Terkait dengan redefinisi HTAG, sepanjang era reformasi, publik merasakan kerapuhan negara dalam menghadapi ancaman. Berbeda dengan suasana tentram dan damai pada era Orde Baru.
Beberapa saat setelah Gus Dur lengser, seorang praktisi intelijen berujar. Ia mengibaratkan jika pada era Orde Baru, radar intelijen Indonesia mencapai 14 Km. Mampu menangkap pergerakan musuh hingga radius 14 KM. Merupakan salah satu kekuatan militer dengan kemampuan terkuat di Dunia. Bukan semata dukungan persejataan. Akan tetapi strateginya mematahkan musuh sejak dini.
Era Gus Dur, kata praktisi itu, tinggal 4 km saja kemampuanya. Indonesia tidak mampu mendeteksi pergerakan musuh pada km ke 5 dan seterusnya.

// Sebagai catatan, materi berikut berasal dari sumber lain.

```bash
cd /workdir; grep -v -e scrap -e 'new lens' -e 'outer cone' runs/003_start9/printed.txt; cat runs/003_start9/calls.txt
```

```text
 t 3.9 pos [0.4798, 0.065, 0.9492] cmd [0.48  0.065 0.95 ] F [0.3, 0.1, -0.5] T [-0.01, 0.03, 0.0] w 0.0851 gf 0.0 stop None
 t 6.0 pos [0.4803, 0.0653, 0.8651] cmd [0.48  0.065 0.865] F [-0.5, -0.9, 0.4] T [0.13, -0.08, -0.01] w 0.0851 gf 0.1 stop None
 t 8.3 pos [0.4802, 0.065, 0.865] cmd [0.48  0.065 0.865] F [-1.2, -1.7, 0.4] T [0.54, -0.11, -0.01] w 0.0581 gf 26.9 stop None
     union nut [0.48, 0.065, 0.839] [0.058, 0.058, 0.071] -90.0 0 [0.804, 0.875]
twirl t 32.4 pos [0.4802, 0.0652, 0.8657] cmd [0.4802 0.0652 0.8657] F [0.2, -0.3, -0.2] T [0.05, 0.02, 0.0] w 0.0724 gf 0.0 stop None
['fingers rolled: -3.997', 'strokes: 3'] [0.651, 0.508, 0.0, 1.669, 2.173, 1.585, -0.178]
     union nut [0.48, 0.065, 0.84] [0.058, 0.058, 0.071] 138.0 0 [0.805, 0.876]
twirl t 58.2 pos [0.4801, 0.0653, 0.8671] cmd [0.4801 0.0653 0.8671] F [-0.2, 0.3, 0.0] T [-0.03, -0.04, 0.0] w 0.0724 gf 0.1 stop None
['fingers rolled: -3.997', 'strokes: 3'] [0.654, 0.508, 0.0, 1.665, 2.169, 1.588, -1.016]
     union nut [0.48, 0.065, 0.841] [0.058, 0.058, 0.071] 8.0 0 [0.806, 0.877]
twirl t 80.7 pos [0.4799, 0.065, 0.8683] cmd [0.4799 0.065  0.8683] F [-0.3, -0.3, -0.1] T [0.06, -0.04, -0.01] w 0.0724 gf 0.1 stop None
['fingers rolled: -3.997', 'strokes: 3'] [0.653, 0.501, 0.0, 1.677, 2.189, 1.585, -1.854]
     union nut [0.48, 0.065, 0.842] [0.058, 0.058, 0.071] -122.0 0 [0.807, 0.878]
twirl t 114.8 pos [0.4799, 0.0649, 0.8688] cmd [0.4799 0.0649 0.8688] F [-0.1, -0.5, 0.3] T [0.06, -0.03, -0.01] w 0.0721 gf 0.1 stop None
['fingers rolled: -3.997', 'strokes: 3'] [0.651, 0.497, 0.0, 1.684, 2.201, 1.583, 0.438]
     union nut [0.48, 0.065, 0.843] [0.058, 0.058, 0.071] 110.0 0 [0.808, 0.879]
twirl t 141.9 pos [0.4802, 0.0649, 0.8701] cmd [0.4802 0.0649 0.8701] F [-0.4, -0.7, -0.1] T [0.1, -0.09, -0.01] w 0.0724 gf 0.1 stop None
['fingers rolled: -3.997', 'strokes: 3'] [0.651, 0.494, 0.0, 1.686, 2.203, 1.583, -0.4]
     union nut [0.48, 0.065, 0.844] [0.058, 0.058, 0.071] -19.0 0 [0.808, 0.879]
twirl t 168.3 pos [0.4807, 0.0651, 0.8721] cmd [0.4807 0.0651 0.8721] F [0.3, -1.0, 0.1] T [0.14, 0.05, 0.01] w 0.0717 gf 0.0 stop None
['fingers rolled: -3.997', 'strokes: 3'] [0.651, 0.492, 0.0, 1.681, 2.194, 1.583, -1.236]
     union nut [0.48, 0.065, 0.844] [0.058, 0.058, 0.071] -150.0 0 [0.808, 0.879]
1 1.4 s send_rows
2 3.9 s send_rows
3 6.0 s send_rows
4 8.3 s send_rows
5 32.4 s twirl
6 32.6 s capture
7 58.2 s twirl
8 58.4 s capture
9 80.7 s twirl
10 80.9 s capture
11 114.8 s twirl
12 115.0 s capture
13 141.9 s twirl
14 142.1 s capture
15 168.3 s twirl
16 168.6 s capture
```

Apalagi setelah era Gus Dur. Kemampuanya lebih merosot lagi.
Maka banyak terjadi kejanggalan merugikan negara. Pulau Sipadan-Ligitan Lepas. Indosat lepas tanpa perlawanan. Teroris marak bertahun-tahun. Bom seperti langganan meledak di mana-mana. Itu menggambarkan lemahnya intelijen negara mengidentifikasi dan mangantisipasinya.
Bahkan pada era Presiden Jokowi, isu masuknya intelijen asing dengan mendompleng Tenaga Kerja Asing (TKA) mencut kuat dalam diskursus publik. Korupsi besar-besaran terjadi di berbagai instansi pemerintah. Negara terjebak impor di berbagai sektor.
Terdapat dugaan kuat terjadi oleh operasi intelijen asing. Pemerintah Indonesia tidak mampu megantisipasinya.
Maka ketika pemerintah hendak memperkuat hankam dengan menempatkan TNI di berbagai Kementerian, tidak sedikit publik memakluminya. Sebagai “Dwifungsi minimalis” yang diperlukan untuk mencegah masuknya infiltrasi asing dalam lembaga-lembaga negara. Bahkan banyak yang menganggap masih dalam koridor peran hankam. Tidak masuk dalam domain sosial politik.